Trudy and Martin (JoAnn Vinagro Bromley and David Mann) provide the foil for David and Barbara’s cultured extravagance. They’re frugal and don’t get art, questioning some of the art on display in the Kahns’ home that seems “blank” to them. They are also obsessively overprotective of their daughter, who they call twice everyday at college, much to her chagrin. Bromley’s Trudy is borderline hysterical over her daughter and mother, hinting at some internal psychological issues that could probably be the subject of her own spin-off play; her lack of a happy ending leaves her story feeling unresolved.

Janette Gregorian is entertainingly impossible as Sophie, though not quite as monstrous as Trudy would have us believe. Sure, she is stubborn and guilt-tripping and has some eccentric habits, like sticking half-sucked sour balls in random places, and, at one point, as a joke, she strips down to her underwear–at which point, of course, Koenig enters. She is also sharp as a tack and always seems to be one step ahead of everyone else. Lee Hakeem is charming as the old but lively artist, Koenig. The chemistry between them, however, leaves something to be desired. Though it seems like something is budding between the two from their first meeting, this doesn’t feel entirely clear until Koenig makes his move (“He’s holding my hand, Bobbsy!” Sophie exclaims. “What should I do?”), which makes Barbara’s description of them hitting it off right away seem less credible.
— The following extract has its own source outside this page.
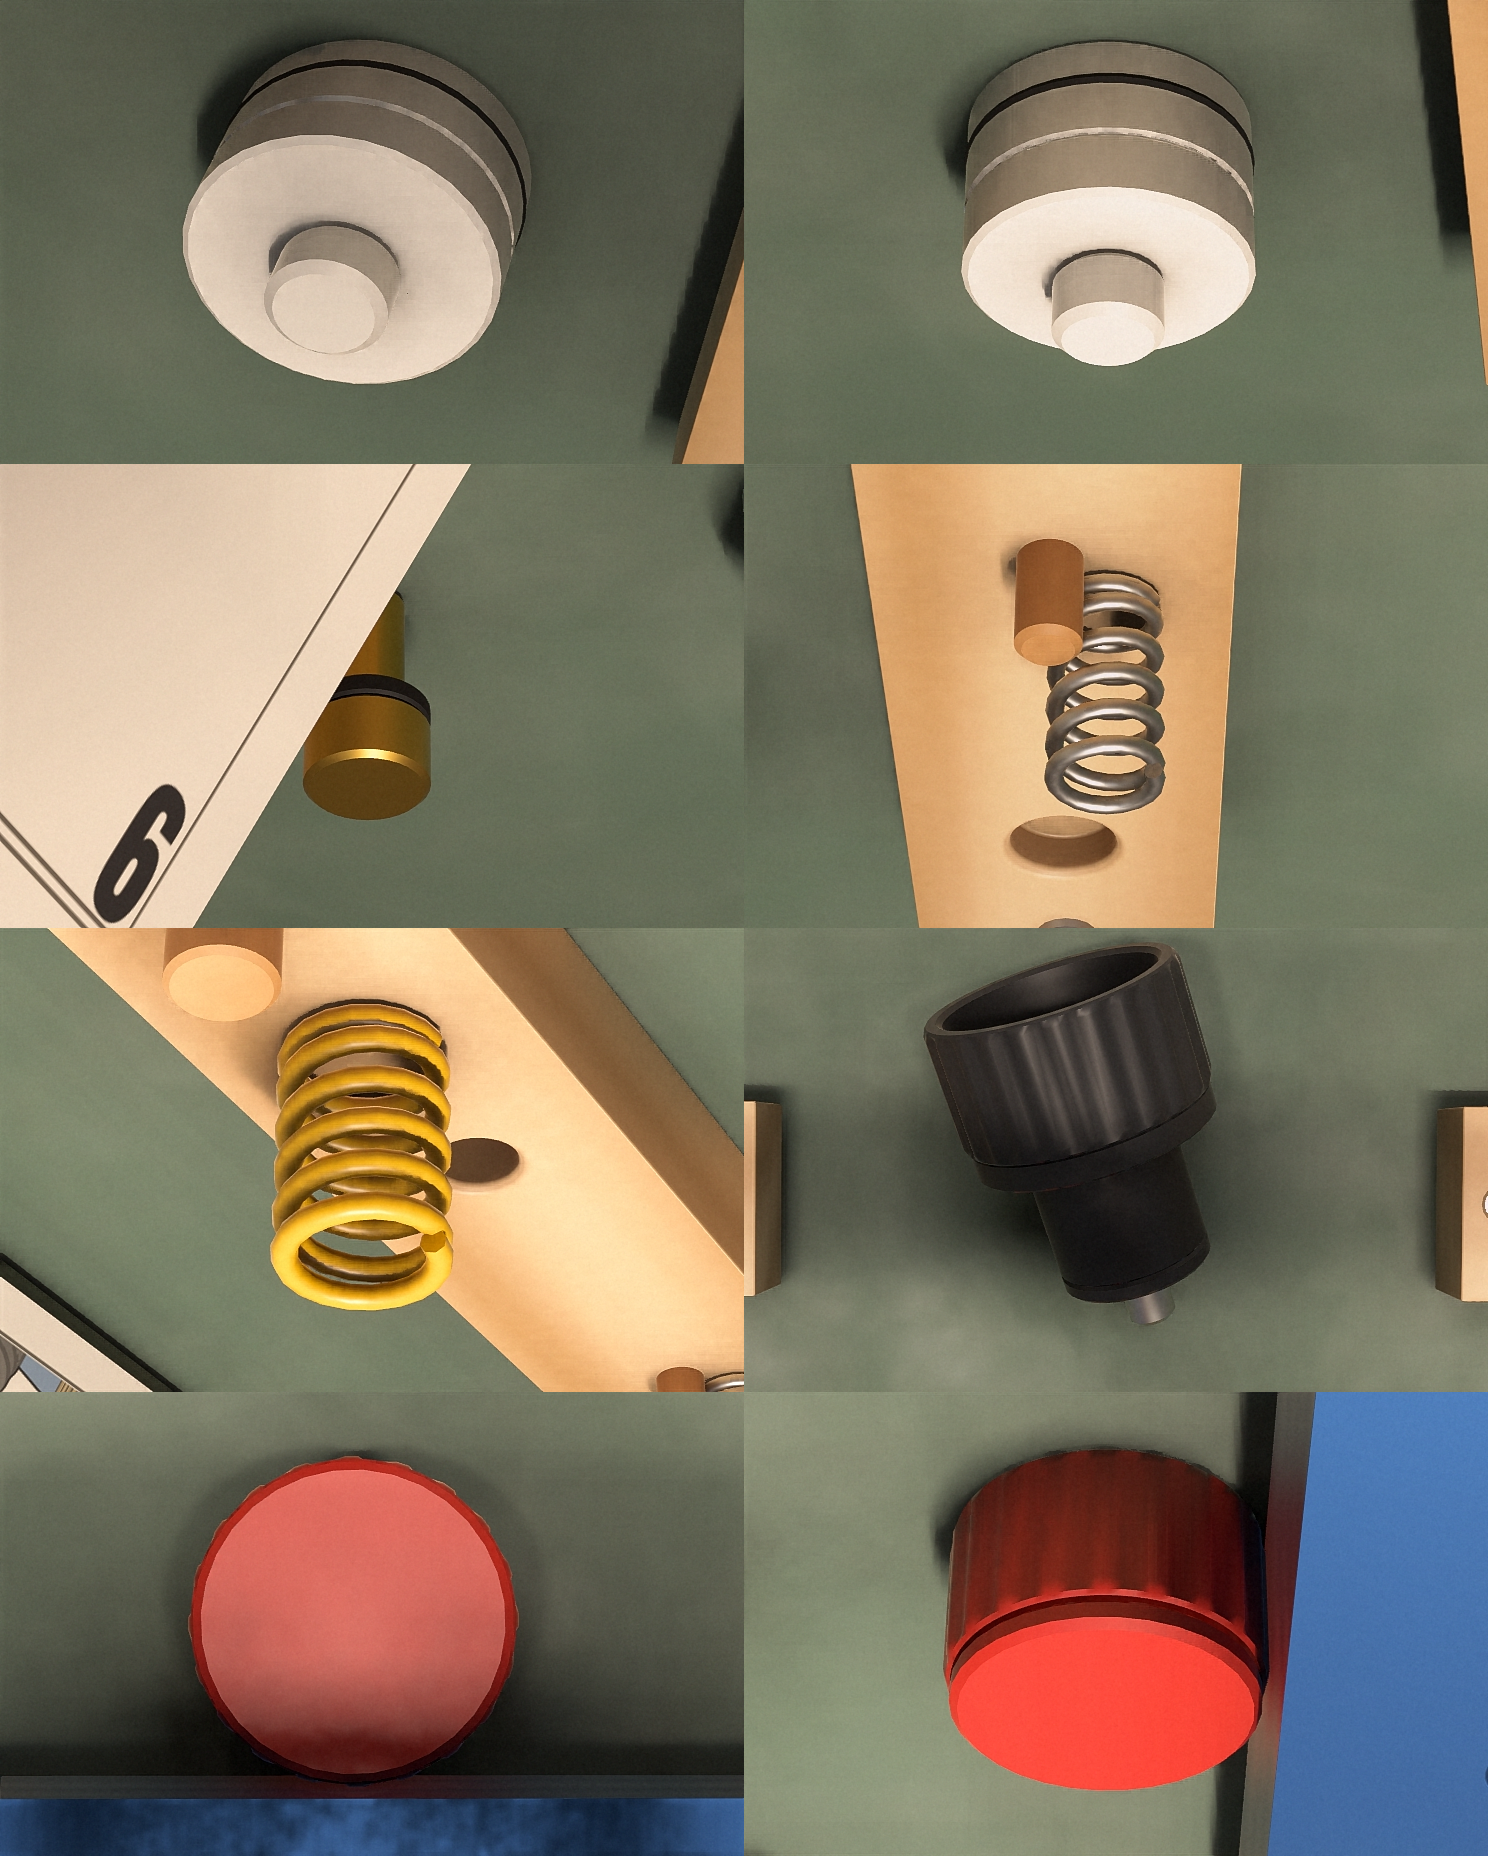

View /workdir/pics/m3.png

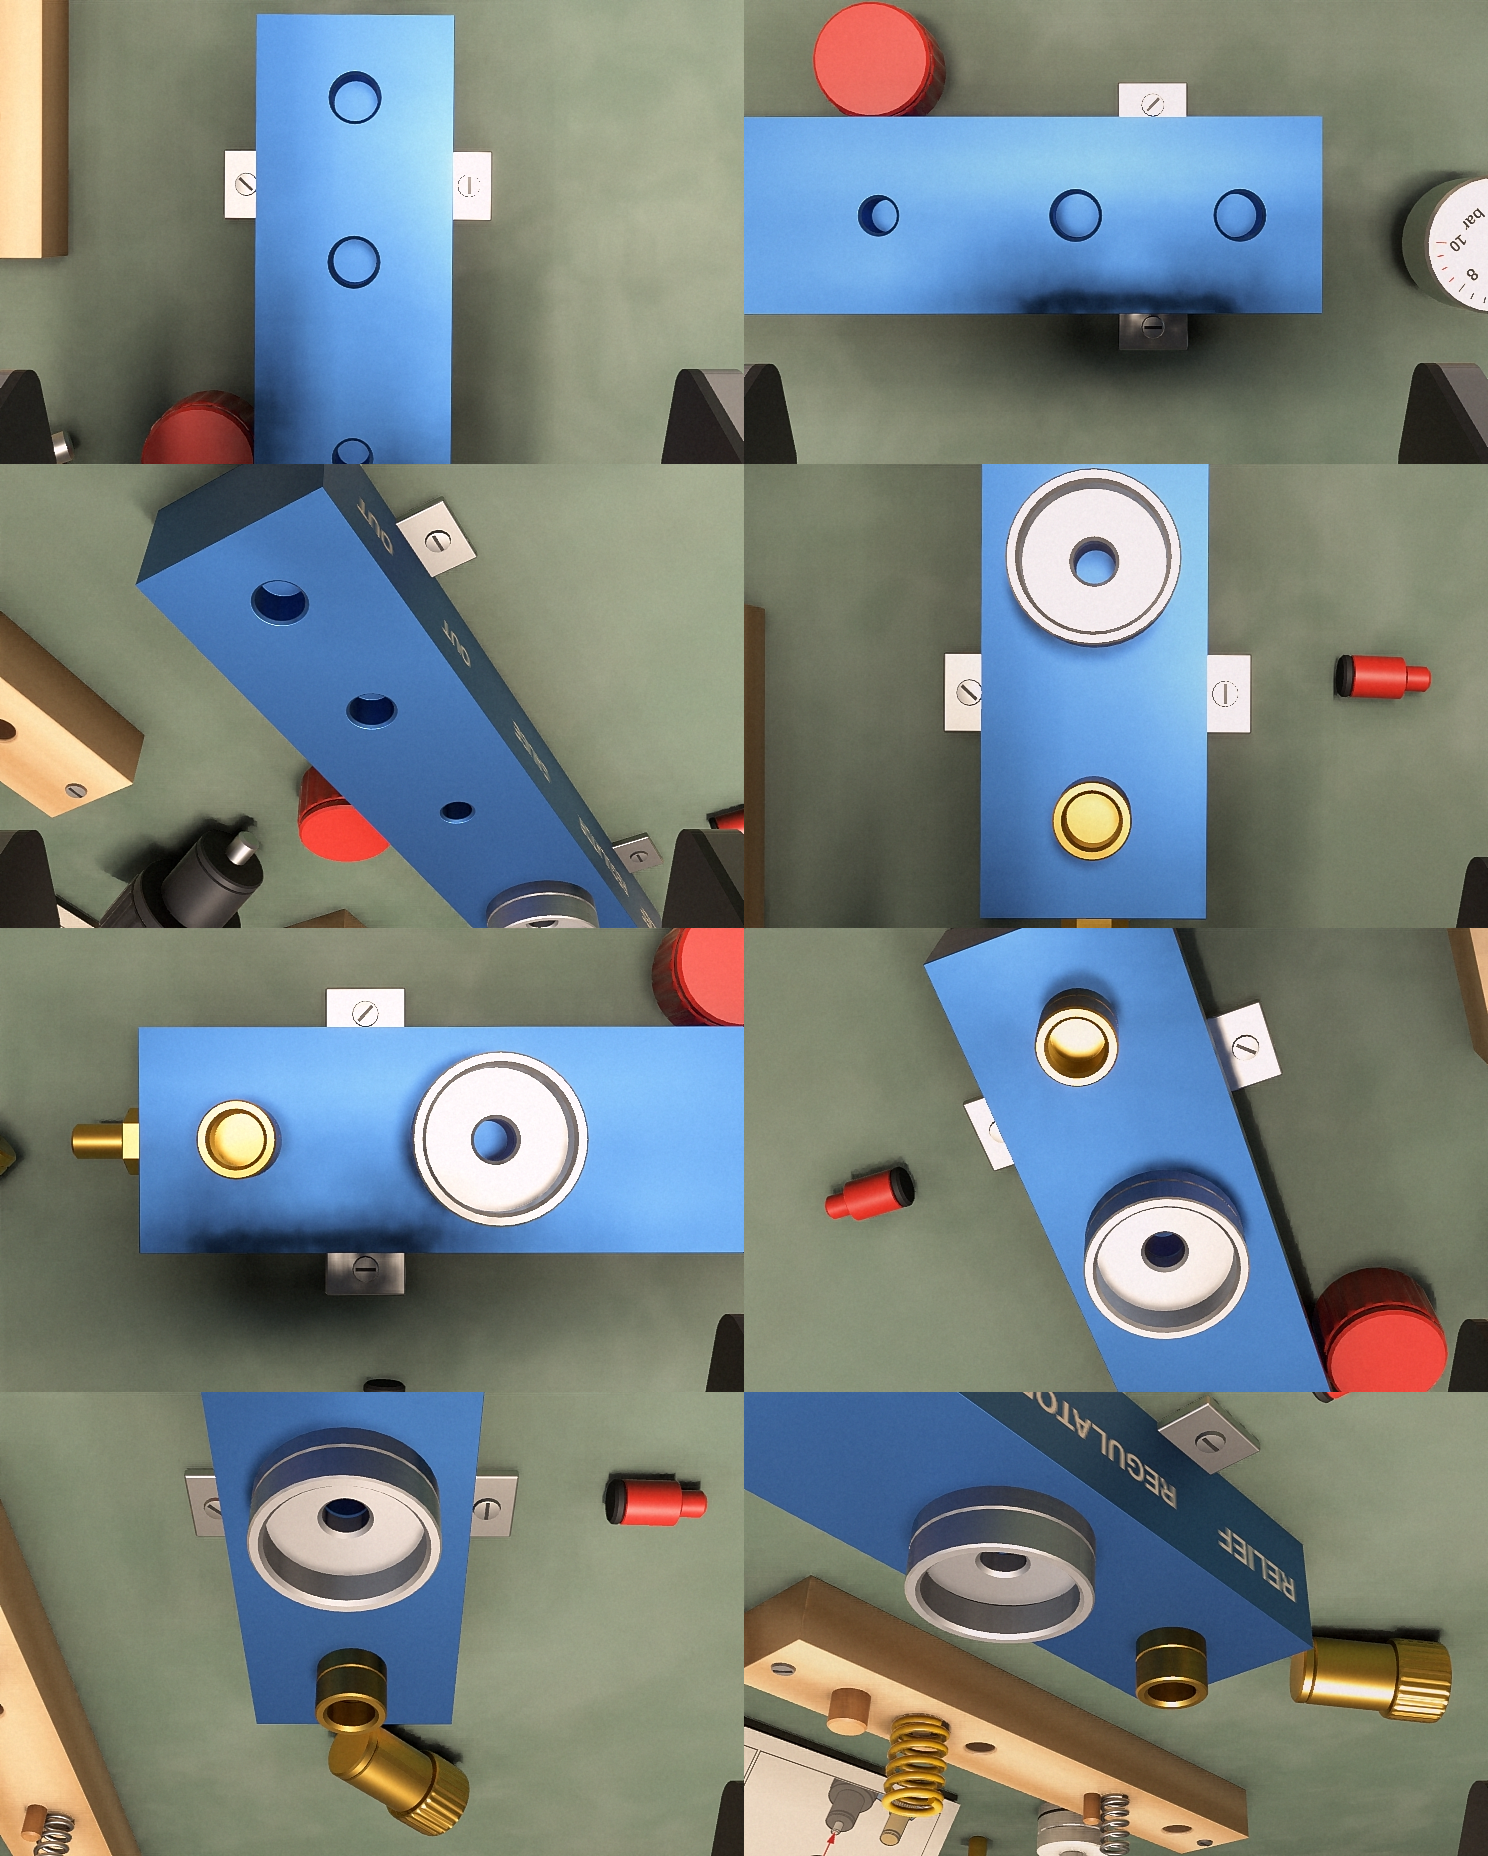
The set, constructed by Emily Fisher, Charles Koster, Christopher Margadonna, Brian Mulvey and James Sulanowski, captures an art-lover’s eclectic home in the ’80s, with various kinds of art hanging on the wall. Pamela Jackson’s costume designs do a wonderful job of establishing each character, from Barbara’s sophisticated style to Sophie’s transition from a comfortable house dress to a sparkly dress.

Expect a more senior audience for this show – about 90% of the audience when I was there was old enough to be on social security (granted, it was a matinee, which typically attracts an older crowd anyway). Laughs certainly abound, but be warned: much of the comedy is on the raunchy side.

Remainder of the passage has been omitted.